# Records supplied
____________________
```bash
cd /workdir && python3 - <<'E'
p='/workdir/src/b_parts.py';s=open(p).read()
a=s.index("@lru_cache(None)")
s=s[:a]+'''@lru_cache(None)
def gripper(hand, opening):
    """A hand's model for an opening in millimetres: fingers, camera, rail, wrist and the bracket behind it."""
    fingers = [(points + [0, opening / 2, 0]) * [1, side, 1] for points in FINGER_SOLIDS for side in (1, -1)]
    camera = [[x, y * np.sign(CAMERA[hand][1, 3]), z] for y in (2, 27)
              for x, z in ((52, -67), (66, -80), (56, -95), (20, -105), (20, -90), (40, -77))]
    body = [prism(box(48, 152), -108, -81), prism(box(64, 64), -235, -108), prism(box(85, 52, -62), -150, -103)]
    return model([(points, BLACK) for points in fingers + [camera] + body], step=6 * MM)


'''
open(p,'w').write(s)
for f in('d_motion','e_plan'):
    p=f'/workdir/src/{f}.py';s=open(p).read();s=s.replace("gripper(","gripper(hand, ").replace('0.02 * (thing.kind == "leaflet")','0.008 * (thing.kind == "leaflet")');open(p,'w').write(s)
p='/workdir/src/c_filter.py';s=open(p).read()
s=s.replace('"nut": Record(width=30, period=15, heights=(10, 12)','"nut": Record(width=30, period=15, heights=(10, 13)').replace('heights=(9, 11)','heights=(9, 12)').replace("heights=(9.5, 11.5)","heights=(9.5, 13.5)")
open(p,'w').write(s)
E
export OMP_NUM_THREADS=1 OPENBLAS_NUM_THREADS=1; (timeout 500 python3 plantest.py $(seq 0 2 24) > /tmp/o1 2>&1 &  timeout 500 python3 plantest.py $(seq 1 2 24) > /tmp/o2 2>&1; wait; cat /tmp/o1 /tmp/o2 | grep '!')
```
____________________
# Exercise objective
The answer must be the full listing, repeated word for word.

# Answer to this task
```bash
cd /workdir && python3 - <<'E'
p='/workdir/src/b_parts.py';s=open(p).read()
a=s.index("@lru_cache(None)")
s=s[:a]+'''@lru_cache(None)
def gripper(hand, opening):
    """A hand's model for an opening in millimetres: fingers, camera, rail, wrist and the bracket behind it."""
    fingers = [(points + [0, opening / 2, 0]) * [1, side, 1] for points in FINGER_SOLIDS for side in (1, -1)]
    camera = [[x, y * np.sign(CAMERA[hand][1, 3]), z] for y in (2, 27)
              for x, z in ((52, -67), (66, -80), (56, -95), (20, -105), (20, -90), (40, -77))]
    body = [prism(box(48, 152), -108, -81), prism(box(64, 64), -235, -108), prism(box(85, 52, -62), -150, -103)]
    return model([(points, BLACK) for points in fingers + [camera] + body], step=6 * MM)


'''
open(p,'w').write(s)
for f in('d_motion','e_plan'):
    p=f'/workdir/src/{f}.py';s=open(p).read();s=s.replace("gripper(","gripper(hand, ").replace('0.02 * (thing.kind == "leaflet")','0.008 * (thing.kind == "leaflet")');open(p,'w').write(s)
p='/workdir/src/c_filter.py';s=open(p).read()
s=s.replace('"nut": Record(width=30, period=15, heights=(10, 12)','"nut": Record(width=30, period=15, heights=(10, 13)').replace('heights=(9, 11)','heights=(9, 12)').replace("heights=(9.5, 11.5)","heights=(9.5, 13.5)")
open(p,'w').write(s)
E
export OMP_NUM_THREADS=1 OPENBLAS_NUM_THREADS=1; (timeout 500 python3 plantest.py $(seq 0 2 24) > /tmp/o1 2>&1 &  timeout 500 python3 plantest.py $(seq 1 2 24) > /tmp/o2 2>&1; wait; cat /tmp/o1 /tmp/o2 | grep '!')
```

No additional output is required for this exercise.